With models verified by laboratory research, principally from the Delft University of Technology, and data from other recognized sources, this book will prove an invaluable reference for anybody whose work involves major excavations of any kind.
In dredging, trenching, (deep sea) mining, drilling, tunnel boring and many other applications, sand, clay or rock has to be excavated. The productions (and thus the dimensions) of the excavating equipment range from mm3/sec - cm3/sec to m3/sec. In oil drilling layers with a thickness of a magnitude of 0.2 mm are cut, while in dredging this can be of a magnitude of 0.1 m with cutter suction dredges and meters for clamshells and backhoe's. Some equipment is designed for dry soil, while others operate under water saturated conditions. Installed cutting powers may range up to 10 MW. For both the design, the operation and production estimation of the excavating equipment it is important to be able to predict the cutting forces and powers. After the soil has been excavated it is usually transported hydraulically as a slurry over a short (TSHD's) or a long distance (CSD's) or mechanically. Estimating the pressure losses and determining whether or not a bed will occur in the pipeline is of great importance. Fundamental processes of sedimentation, initiation of motion and erosion of the soil particles determine the transport process and the flow regimes. In TSHD's the soil has to settle during the loading process, where also sedimentation and erosion will be in equilibrium. In all cases we have to deal with soil and high density soil water mixtures and its fundamental behavior.

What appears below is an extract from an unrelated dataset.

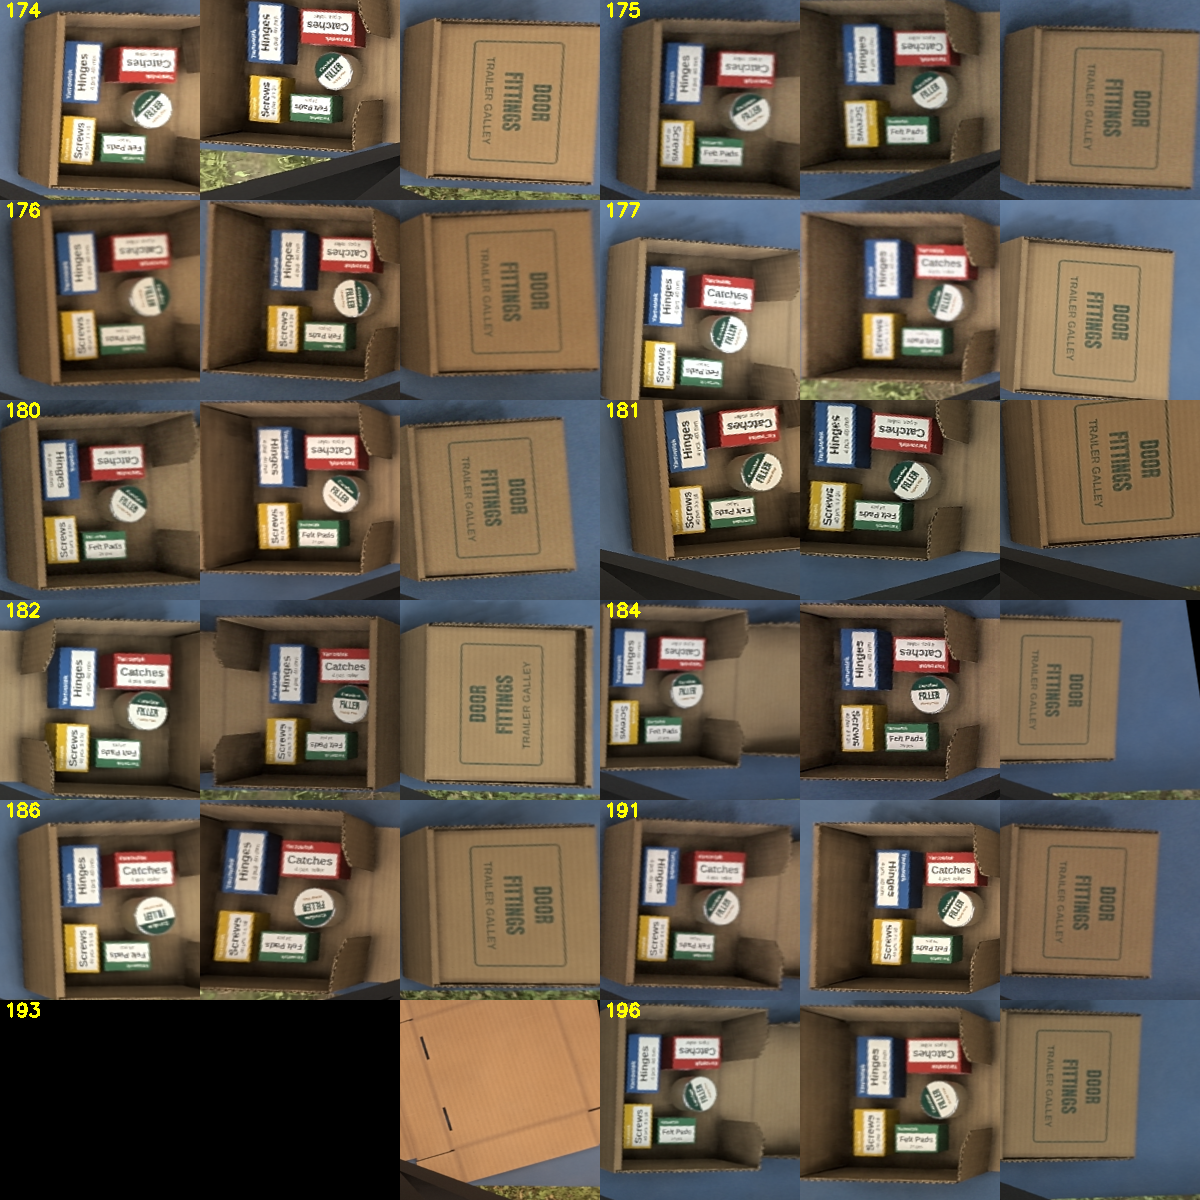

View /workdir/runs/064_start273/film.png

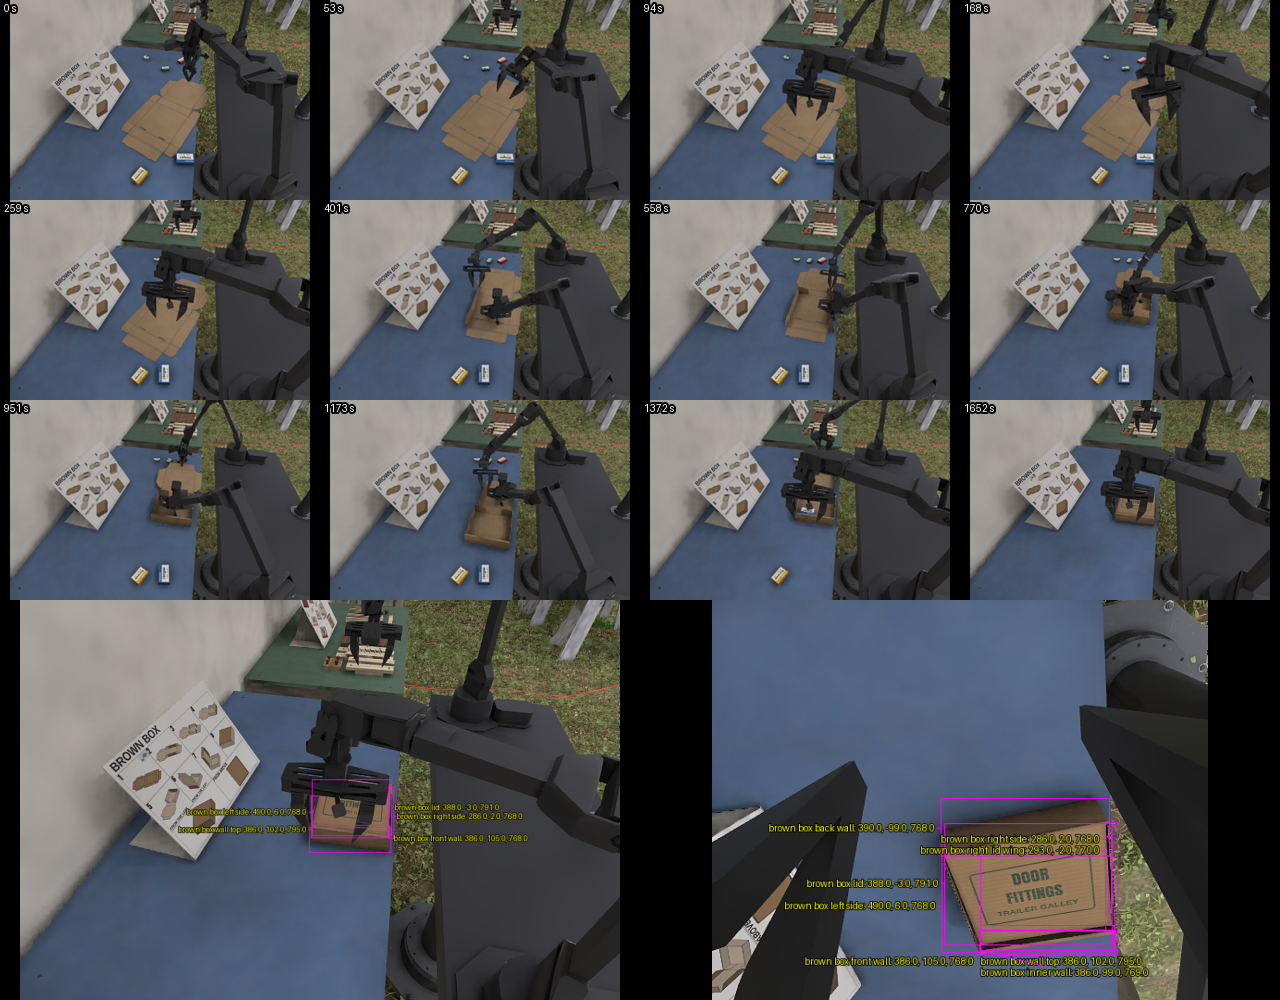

This book gives an overview of cutting theories. It starts with a generic model, which is valid for all types of soil (sand, clay and rock) after which the specifics of dry sand, water saturated sand, clay, atmospheric rock and hyperbaric rock are covered. For each soil type small blade angles and large blade angles, resulting in a wedge in front of the blade, are discussed. The failure mechanism of sand, dry and water saturated, is the so called Shear Type. The failure mechanism of clay is the so called Flow Type, but under certain circumstances also the Curling Type and the Tear Type are possible. Rock will usually fail in a brittle way. This can be brittle tensile failure, the Tear Type or the Chip Type, for small blade angles, but it can also be brittle shear failure, which is of the Shear Type of failure mechanism for larger blade angles. Under hyperbaric conditions rock may also fail in a more apparent ductile way according to the Flow Type or Crushed Type of failure mechanism. This is also called cataclastic failure.
For each case considered, the equations/model for the cutting forces, power and specific energy are given. The models are verified with laboratory research, mainly at the Delft University of Technology, but also with data from literature.
The model is named The Delft Sand, Clay & Rock Cutting Model. Up to date information (modifications and additions) and high resolution graphs and drawings can be found on the website www.dscrcm.com.